Запреты браков между родственниками по женской линии (равным образом как и по мужской) претерпели исторические изменения: в общей форме они менее жестки и ограничиваются, как правило, 3—5-м коленами.{520}
С этими «коленами» дело обстояло сложно, потому что крупные объединения могли дробиться и члены разделившихся их частей уже не считали себя родственниками. Отдельные малые группы вливались в более крупные и на основе этого искусственного родства подпадали под закон экзогамии.{521} По что особенно любопытно в этой сложной системе, так это воспоминания о совместном поселении родственников, перенесенные на квартал крупного поселения, в том числе города. Жители одного квартала (мэхалы) считались братьями и сестрами и не могли вступать между собой в брак.{522}
Между населением краин, каждая из которой характеризуется определенными этнографическими чертами,{523} установились четкие брачные отношения: две краины могли обмениваться брачными партнерами, или жители одной брали невест преимущественно из другой краины, но старались не отдавать туда своих дочерей, а выдавать в третью краину, откуда невест себе не брали, и т. д.

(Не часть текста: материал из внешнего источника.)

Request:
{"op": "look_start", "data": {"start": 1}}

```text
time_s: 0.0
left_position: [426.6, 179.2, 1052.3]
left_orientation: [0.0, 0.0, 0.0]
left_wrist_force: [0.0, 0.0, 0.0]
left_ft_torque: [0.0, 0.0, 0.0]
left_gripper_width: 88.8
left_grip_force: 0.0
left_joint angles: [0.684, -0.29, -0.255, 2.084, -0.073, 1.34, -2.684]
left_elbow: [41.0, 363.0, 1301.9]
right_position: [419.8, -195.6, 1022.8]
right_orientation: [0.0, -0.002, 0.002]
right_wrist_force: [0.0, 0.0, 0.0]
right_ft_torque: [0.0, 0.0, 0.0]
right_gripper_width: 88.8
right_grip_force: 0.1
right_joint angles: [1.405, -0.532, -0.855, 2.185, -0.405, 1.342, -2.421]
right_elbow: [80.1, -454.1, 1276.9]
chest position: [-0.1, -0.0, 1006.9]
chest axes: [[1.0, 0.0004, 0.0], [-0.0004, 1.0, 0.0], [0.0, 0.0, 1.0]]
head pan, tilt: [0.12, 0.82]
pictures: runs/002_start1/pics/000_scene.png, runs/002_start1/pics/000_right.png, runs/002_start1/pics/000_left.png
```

Все эти сложные порядки были тягостны для людей. В своей повседневной жизни они старались ослабить жесткость традиции, пренебречь запретами браков в близких коленах. За неукоснительное исполнение правил ратовала католическая церковь (вышестоящие церковные власти, проводя «ревизии» в католических горных районах, имели право расторгнуть браки, которые, по их мнению, были заключены в нарушение правил) и социальная верхушка, богатеи, которым было выгодно подчинить своему влиянию трудовые массы (ведь к ним зачастую обращались как к посредникам в делах заключения брака, раздела имущества при дроблении сложных семей и тому подобных делах).
Круг брачных партнеров был ограничен для людей, состоявших в искусственном (фиктивном) родстве. Побратимство и посестримство воспринималось как подлинное родство, а браки между потомками побратимов (probatimë) разрешались, согласно традиции, начиная с определенного колена (побратимство, вызванное необходимостью укрепления связей между коллективами в целях всесторонней взаимопомощи, было весьма развито; зачастую им завершалось примирение кровников).
Другая форма искусственного родства — кумовство — kumbarija («кумбария»): свои родственные отношения исчисляют потомки семей, в одной из которых представитель другой выступал посаженым отцом на свадьбе или впервые подстригал волосы младенцу (очень древний обычай), или был крестным отцом на крестинах (у православных и католиков), или при конфирмации (у католиков). Чтобы излишне не затруднять выбор брачного партнера, в кумовья старались приглашать членов тех родов, с которыми все равно в браки не вступали.{524}
Еще один вид искусственного родства был известен православным албанцам: братьями и сестрами считались те, кого крестили в одной воде, налитой в купель.
Запрещение браков между инаковерцами чуждо народной традиции, для которой родовые отношения были гораздо важнее. Оно было привито исключительно церковниками и усиливалось с течением времени, достигнув наибольшей силы во второй половине XIX в. Хотя стремление избежать налоговых тягот и поражения в гражданских правах и привело к массовой исламизации, однако очень многие албанские семьи становились криптохристианами: ислам принимали только мужчины, а их жены оставались христианками. Их сыновья тоже женились на христианках, тем более что коран не запрещает брак мусульманина с христианкой или иудейкой. Так дело шло веками вплоть до середины XX в. Запрещение христианам вступать в браки с инаковерцами знаменовало яростную борьбу христианской церкви с мечетью за земельные и прочие имущественные владения, за работавшую на них паству. Особенно энергичные меры принимали католические клирики.